There are also associations between low 25(OH)D levels and other diseases such as:

• vascular disease

• certain cancers

• multiple sclerosis

• rheumatoid arthritis

• juvenile diabetes

• Parkinson's disease

• Alzheimer's disease

However these associations were found in observational studies and vitamin D vitamin supplements have not been demonstrated to reduce the risks of these diseases.

Research shows that dark-skinned people living in temperate climates have lower vitamin D levels. It has been suggested that dark-skinned people are less efficient at making vitamin D because melanin in the skin hinders vitamin D synthesis, however a recent study has found novel evidence that low vitamin D levels among Africans may be due to other reasons. Recent evidence implicates parathyroid hormone in adverse cardiovascular outcomes, black women have an increase in serum PTH at a lower 25(OH)D level than white women.

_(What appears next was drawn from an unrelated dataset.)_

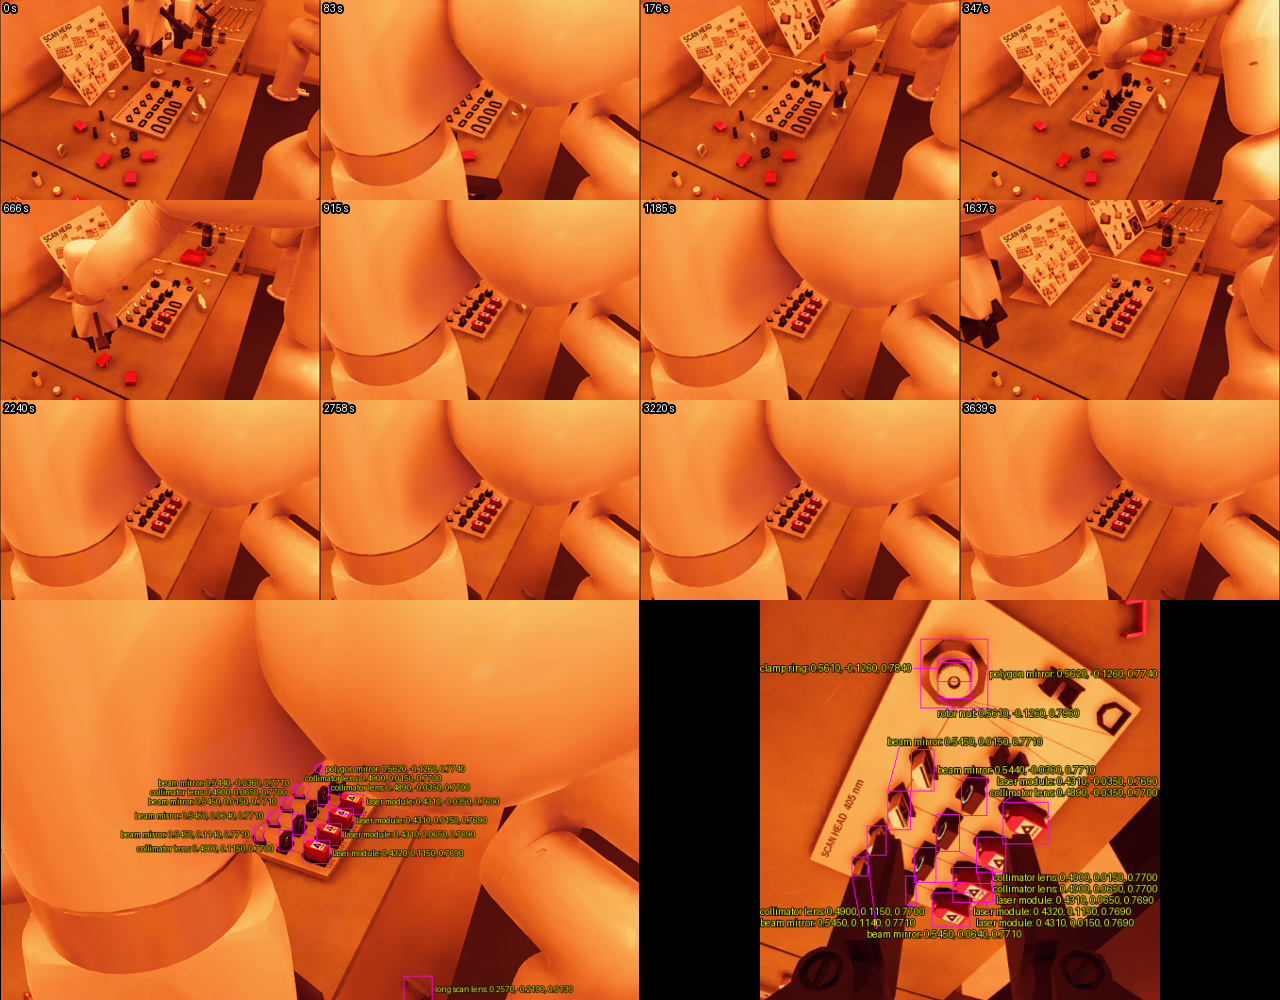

A large scale association study of the genetic determinants of vitamin D insufficiency in Caucasians found no links to pigmentation.

The Director General of Research and Development and Chief Scientific Adviser for the UK Department of Health and NHS said that children aged six months to five years should be given vitamin D supplements—particularly during the winter. However, people who get enough vitamin D from their diet and from sunlight are not recommended for vitamin D supplements.

With an emphasis on recommending treatment and intake levels for patients at risk of deficiency listed below, a panel of experts issued a clinical guideline in 2011, stating that vitamin D2 and D3 sources are equivalent.

infants and children aged 0–1 year (400 IU)

adults aged 19–70 years (600 IU)

adults aged 70+ years (800 IU)

pregnant and lactating women (600 IU)

obese children and adults
(2-3 times more than for their respective age groups)


tolerable upper intake levels as 1,000 IU for infants up to 6 months, 1,500 IU for ages 6 months to 1 year, 2,500 IU for children aged 1–3 years, 3,000 IU for children aged 4–8 years, and 4,000 IU for everyone aged over 8 years.